The following image showing PET PSMA at baseline (A) and after 9 days of Enzalutamid treatment (B) was presented at the ESMO meeting. It demonstrated increased tumor SUV after Enzalutamid treatment, leading to an increase in metastatic sites that are now visible due to an increment in PSMA receptors on the tumor cells.

This increment in SUV was translated to an improved PSA response rate (RR) as presented in the following diagrams (C):

C:  PSA50RR and PSA90RR were higher with enzalutamide + LuPSMA vs enzalutamide-alone: 93% (77/83) vs 68% (54/79) (p<0.001) and 78% (65/83) vs 37% (29/79) (p<0.001), respectively.
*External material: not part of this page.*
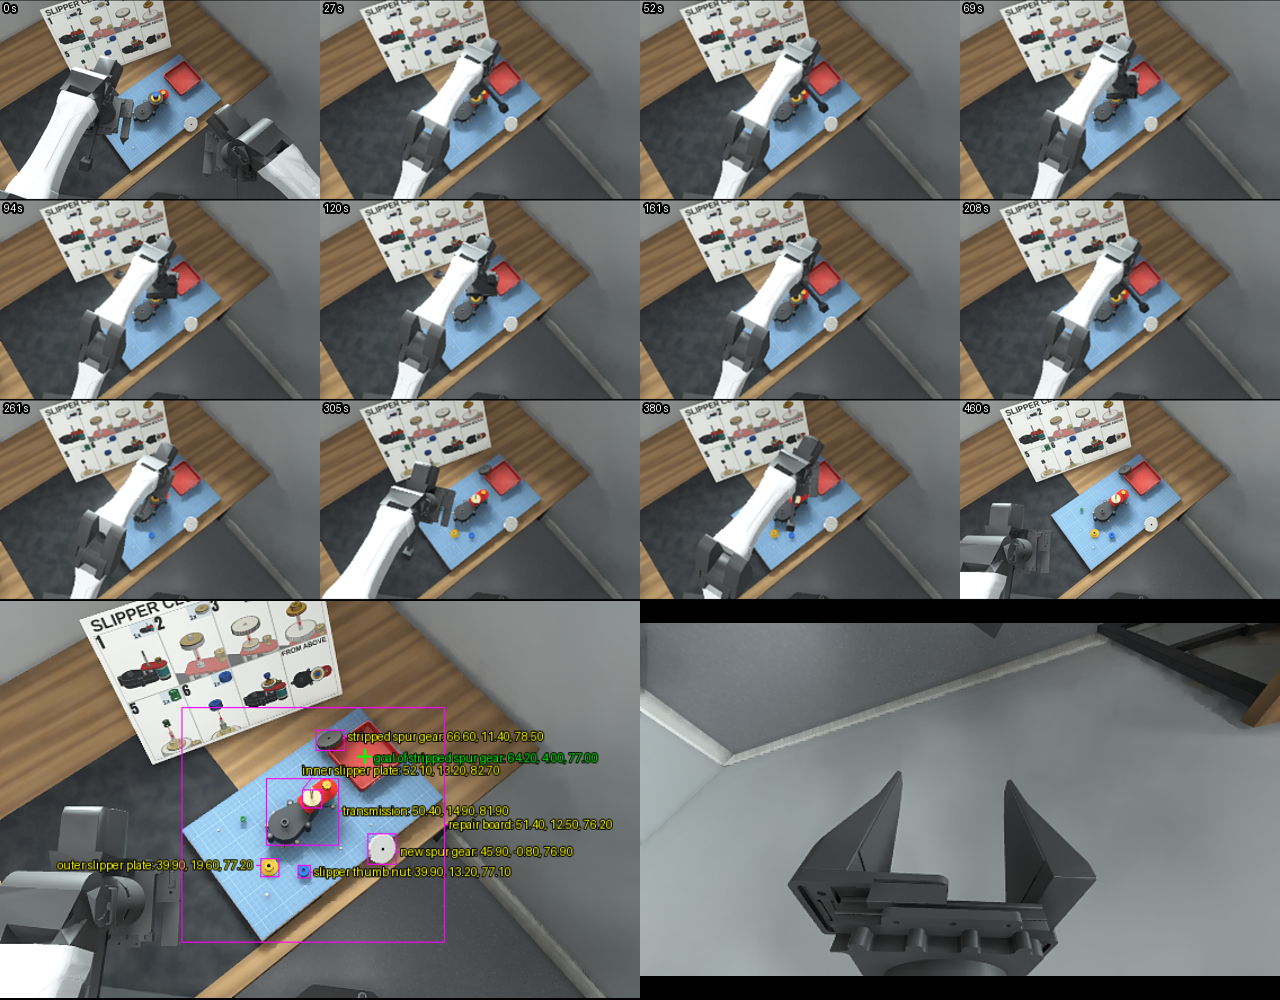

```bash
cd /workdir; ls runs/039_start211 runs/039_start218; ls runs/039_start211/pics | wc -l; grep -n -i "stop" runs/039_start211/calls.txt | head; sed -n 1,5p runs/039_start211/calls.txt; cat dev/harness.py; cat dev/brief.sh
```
Inventiveness and innovation are the necessary requisites for developing more molecular “Smart Utility Vehicles” that will promote the delivery and uptake of more ligands into tumors, which will be expressed as an SUV measure increment and, ultimately, will contribute to  the effectiveness of RLT.

References

1. https://radiopaedia.org/articles/standardised-uptake-value-suv?lang=us
2. Michael S. Hofman. The Hierarchy of SUVs: From Diagnostics to Therapeutics and the Pathway to Effective Theranostics. Journal of Nuclear Medicine. December 2023, 64 (12) 1845-1847; DOI: https://doi.org/10.2967/jnumed.123.266930
3. Staniszewska M, Fragoso Costa P, Eiber M, Klose JM, Wosniack J, Reis H, Szarvas T, Hadaschik B, Lückerath K, Herrmann K, et al. Enzalutamide Enhances PSMA Expression of PSMA-Low Prostate Cancer. International Journal of Molecular Sciences. 2021; 22(14):7431. https://doi.org/10.3390/ijms22147431
4. Emmett, L., Subramaniam, S., Joshua, A.M., Crumbaker, M., Martin, A., Zhang, A.Y., Rana, N., Langford, A., Mitchell, J., Yip, S., Francis, R., Hofman, M.S., Sandhu, S., Azad, A., Gedye, C., McJannett, M., Stockler, M.R., Davis, I.D. and (2021), ENZA-p trial protocol: a randomized phase II trial using prostate-specific membrane antigen as a therapeutic target and prognostic indicator in men with metastatic castration-resistant prostate cancer treated with enzalutamide (ANZUP 1901). BJU Int, 128: 642-651.https://doi.org/10.1111/bju.15491 
5. https://www.urotoday.com/conference-highlights/esmo-2023/esmo-2023-prostate-cancer/147459-esmo-2023-enza-p-anzup-1901-enzalutamide-and-177lu-psma-617-in-poor-risk-metastatic-castration-resistant-prostate-cancer-mcrpc-a-randomized-phase-2-trial.html.